Trump, the presumptive Republican nominee, was set to be sentenced on July 11 after being convicted in May on 34 counts of falsifying business records as part of a scheme to influence the 2016 election through a hush money payment to adult film actor Stormy Daniels. Trump denies any wrongdoing and Daniels’ allegations of an extramarital sexual encounter.

But on Tuesday, his sentencing was postponed until at least September as Judge Juan Merchan agreed to weigh the impact of Monday’s Supreme Court decision on presidential immunity. The ruling said that former presidents have immunity from prosecution for all official acts, but not unofficial or personal acts.

Trump’s lawyers argued that the court’s ruling requires not just delaying the sentencing, but also overturning Trump’s conviction. In an appearance on MSNBC, Barbara McQuade, a former U.S. Attorney for the Eastern District of Michigan appointed by Barack Obama, said Trump’s lawyers will struggle to make the case that the court’s ruling means the conviction needs to be tossed.

Donald Trump takes part in debate
Donald Trump participates in the CNN Presidential Debate at the CNN Studios on June 27, 2024, in Atlanta, Georgia. A former U.S. attorney said Trump faces an uphill battle to have his hush money conviction…


Justin Sullivan/Getty Images

“I don’t think there is anything in this case—the payment of hush money to a porn star, the falsification of business records to conceal that—I don’t think there’s any way to characterize any of that as an official act that would be immune from prosecution,” McQuade said on The Last Word with Lawrence O’Donnell.

“I think the only little sliver of possibility of an argument that Trump’s team could raise is this other part of the ruling where the Supreme Court said that the prosecution cannot even use as evidence any official act in bringing a case for unofficial conduct.”

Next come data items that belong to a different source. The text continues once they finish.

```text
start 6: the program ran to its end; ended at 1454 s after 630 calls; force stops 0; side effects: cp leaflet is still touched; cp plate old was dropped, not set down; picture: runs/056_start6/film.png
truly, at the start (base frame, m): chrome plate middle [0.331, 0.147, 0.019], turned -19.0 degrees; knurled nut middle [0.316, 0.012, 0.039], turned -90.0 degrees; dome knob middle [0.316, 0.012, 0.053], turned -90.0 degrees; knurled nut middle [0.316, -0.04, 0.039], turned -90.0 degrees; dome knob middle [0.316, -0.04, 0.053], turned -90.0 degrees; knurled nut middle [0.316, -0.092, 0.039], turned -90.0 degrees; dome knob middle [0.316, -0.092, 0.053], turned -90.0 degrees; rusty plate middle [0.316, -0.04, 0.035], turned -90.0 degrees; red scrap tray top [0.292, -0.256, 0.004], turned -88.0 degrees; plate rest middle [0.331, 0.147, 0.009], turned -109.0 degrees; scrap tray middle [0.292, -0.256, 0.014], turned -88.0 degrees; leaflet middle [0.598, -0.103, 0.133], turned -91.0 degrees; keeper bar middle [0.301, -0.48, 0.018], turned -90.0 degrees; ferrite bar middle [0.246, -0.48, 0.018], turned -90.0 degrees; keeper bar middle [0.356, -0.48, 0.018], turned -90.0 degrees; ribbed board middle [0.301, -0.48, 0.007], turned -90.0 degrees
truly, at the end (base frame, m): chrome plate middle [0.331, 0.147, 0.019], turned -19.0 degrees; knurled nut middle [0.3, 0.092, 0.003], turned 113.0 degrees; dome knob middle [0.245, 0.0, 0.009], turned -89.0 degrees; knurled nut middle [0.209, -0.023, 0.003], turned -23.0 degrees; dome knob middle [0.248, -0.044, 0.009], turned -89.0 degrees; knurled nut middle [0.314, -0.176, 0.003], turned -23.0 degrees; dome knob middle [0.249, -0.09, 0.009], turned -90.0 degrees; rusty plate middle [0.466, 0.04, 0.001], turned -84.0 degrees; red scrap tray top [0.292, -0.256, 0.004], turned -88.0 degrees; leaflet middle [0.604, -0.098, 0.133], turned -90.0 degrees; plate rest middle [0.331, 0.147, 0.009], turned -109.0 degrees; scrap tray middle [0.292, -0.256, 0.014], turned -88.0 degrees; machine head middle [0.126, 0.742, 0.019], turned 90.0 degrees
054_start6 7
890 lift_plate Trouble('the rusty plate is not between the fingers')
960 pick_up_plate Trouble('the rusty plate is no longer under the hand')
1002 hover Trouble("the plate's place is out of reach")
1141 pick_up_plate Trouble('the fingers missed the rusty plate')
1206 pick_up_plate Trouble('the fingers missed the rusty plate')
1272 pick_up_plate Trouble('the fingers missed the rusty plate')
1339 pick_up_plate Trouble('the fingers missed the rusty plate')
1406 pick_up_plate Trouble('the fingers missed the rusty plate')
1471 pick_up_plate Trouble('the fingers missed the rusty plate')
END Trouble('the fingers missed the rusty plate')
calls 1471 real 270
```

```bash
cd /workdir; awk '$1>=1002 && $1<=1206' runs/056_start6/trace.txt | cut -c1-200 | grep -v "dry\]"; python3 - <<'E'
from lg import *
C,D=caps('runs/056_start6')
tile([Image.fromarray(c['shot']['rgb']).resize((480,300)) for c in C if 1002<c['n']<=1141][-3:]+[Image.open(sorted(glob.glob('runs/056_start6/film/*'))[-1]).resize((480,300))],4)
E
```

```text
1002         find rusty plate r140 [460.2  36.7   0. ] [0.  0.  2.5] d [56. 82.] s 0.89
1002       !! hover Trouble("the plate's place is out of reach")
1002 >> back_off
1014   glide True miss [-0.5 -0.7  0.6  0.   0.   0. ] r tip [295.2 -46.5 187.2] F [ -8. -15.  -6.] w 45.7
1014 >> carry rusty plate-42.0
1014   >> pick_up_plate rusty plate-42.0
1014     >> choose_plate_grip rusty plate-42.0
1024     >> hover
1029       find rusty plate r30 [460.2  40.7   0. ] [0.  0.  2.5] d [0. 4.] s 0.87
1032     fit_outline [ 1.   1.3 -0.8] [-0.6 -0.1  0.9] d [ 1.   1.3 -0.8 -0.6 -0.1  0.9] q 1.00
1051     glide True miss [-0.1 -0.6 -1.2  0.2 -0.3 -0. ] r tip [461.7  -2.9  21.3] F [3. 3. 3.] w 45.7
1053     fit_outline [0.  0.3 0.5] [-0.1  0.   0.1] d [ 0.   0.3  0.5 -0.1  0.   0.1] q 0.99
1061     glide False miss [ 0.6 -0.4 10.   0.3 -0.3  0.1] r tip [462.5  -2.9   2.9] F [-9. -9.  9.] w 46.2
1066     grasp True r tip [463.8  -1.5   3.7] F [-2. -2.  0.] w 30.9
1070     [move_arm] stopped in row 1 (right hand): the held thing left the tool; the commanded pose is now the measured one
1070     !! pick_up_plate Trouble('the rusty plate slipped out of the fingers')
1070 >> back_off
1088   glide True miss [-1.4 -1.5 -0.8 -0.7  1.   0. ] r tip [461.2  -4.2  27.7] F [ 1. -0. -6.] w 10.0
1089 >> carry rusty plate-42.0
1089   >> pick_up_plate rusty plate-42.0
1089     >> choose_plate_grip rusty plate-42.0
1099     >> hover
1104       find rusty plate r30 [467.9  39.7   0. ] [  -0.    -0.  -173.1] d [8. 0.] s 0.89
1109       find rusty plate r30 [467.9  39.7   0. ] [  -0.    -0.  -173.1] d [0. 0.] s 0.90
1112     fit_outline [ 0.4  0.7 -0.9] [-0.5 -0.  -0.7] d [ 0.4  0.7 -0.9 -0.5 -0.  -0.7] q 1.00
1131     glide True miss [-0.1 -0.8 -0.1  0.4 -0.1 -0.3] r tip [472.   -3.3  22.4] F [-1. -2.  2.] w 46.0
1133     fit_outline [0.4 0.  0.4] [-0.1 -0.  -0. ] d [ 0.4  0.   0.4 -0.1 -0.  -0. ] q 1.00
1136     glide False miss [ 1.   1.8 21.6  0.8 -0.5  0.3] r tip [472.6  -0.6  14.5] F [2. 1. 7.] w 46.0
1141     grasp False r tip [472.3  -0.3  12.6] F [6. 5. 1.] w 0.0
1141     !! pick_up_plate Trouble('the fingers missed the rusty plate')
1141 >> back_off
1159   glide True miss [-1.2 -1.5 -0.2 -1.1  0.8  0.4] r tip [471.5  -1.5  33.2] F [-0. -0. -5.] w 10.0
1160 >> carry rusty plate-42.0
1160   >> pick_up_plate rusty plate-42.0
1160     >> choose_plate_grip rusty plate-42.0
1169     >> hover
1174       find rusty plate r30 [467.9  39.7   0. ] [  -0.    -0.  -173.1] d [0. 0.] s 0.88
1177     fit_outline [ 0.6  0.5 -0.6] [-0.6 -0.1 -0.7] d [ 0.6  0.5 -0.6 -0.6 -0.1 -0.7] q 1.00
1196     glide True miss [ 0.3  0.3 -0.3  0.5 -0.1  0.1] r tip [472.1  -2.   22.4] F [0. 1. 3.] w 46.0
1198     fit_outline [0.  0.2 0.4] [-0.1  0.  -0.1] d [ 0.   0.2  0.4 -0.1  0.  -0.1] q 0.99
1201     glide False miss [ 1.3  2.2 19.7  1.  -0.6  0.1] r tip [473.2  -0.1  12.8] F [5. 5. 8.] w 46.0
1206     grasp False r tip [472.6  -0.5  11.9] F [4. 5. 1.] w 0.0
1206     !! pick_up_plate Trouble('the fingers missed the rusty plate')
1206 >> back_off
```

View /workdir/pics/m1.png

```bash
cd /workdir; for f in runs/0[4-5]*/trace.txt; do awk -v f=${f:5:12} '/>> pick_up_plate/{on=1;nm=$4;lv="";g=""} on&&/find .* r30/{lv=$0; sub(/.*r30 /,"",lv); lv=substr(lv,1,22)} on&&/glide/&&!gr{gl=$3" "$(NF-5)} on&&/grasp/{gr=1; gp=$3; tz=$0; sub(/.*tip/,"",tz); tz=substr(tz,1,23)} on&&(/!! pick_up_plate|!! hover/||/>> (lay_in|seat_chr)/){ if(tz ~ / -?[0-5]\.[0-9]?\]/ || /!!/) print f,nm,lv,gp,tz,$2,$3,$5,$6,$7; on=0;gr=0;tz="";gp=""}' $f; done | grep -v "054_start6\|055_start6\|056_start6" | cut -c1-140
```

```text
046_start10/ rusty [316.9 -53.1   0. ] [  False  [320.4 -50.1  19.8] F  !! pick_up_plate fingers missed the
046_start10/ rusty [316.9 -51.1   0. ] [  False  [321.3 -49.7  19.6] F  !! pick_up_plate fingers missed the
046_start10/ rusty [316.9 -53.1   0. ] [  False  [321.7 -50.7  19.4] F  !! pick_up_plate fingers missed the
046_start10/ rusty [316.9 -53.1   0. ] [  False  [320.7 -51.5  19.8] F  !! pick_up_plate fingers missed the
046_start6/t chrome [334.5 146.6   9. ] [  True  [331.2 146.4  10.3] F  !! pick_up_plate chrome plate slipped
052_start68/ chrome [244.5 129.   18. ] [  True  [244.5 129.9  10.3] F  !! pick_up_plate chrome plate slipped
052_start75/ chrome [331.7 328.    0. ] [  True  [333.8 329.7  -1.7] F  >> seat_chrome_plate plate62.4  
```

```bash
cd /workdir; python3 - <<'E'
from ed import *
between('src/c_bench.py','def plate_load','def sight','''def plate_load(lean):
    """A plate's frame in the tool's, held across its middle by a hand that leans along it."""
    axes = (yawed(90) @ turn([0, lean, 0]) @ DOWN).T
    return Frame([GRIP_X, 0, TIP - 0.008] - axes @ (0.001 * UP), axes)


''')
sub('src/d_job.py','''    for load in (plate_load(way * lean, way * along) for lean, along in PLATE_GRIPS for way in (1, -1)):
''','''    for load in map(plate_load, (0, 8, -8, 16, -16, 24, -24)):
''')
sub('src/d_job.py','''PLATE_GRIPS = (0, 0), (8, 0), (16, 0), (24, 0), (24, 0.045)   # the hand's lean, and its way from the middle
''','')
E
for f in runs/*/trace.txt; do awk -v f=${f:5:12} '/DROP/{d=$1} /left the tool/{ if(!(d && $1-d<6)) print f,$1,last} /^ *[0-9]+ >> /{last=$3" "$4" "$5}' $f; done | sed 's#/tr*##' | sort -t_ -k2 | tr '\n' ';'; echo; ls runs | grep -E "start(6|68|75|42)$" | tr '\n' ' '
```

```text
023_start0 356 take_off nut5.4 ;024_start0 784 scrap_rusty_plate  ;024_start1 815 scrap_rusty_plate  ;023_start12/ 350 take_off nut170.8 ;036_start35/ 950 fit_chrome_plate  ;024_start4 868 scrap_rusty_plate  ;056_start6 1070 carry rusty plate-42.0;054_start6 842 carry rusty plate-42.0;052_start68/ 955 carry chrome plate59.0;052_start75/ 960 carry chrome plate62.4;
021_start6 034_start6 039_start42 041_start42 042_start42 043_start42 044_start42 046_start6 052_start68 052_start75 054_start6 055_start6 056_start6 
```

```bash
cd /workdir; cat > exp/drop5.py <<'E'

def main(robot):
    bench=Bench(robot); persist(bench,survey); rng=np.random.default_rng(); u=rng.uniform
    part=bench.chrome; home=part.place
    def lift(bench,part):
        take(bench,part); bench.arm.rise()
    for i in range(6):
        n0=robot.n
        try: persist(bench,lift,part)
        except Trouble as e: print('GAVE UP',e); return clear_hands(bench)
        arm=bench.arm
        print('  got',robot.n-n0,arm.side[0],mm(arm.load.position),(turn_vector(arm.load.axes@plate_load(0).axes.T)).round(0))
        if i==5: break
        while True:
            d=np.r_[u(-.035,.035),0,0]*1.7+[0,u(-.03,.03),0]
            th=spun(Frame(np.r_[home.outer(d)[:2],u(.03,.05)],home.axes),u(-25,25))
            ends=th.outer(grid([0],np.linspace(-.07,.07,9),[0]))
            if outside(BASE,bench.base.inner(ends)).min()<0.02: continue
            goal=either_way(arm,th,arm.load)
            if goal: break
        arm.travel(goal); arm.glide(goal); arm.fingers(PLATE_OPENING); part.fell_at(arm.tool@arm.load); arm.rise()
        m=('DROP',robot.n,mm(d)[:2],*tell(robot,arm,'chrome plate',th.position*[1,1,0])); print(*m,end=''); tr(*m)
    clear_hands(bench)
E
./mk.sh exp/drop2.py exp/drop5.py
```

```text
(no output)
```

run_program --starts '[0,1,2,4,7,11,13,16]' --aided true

That means looking back on the trial to see if there was any evidence presented that may be considered the official conduct of a president, she said.

“I suppose there is an argument that the testimony of Hope Hicks, who was testifying about a conversation she had with Donald Trump when she was a communication staffer for him,” she said. “Is that possibly an official act? I think it is arguable, so I think that could be the issue. Now I think even if it is erroneous to allow that in, even if Donald Trump did not waive immunity by failing to raise it in a timely fashion, just because there’s an error in the trial does not mean that the case gets overturned.”

McQuade said Trump’s lawyers will “have to show that the error would’ve made a difference in the outcome of the trial, and so I think it makes it an uphill battle for Trump’s defense team.”

McQuade and a Trump attorney were contacted for further comment via email.

Merchan wrote in his response to Trump’s lawyers that he would rule on the defense application on September 6, and set Trump’s a sentencing date for September 18 “if such is still necessary.”

In a post on Truth Social on Tuesday, Trump claimed the Supreme Court’s decision means “TOTAL EXONERATION” for him in all of the criminal cases against him. “The impact of the Immunity Ruling is a loud and clear signal for Justice in the United States,” Trump wrote.

The Supreme Court’s immunity decision makes it all but certain that Trump will not face trial in his election interference case in Washington before November’s election.

Trump has been charged with illegally hoarding classified documents at his Mar-a-Lago estate in Florida and obstructing the government’s efforts to get them back. He is also accused of participating in a scheme to illegally try to overturn his narrow loss to Biden in the 2020 election in Georgia. Neither of those cases are expected to go to trial before November.

Trump has denied wrongdoing in all of the cases.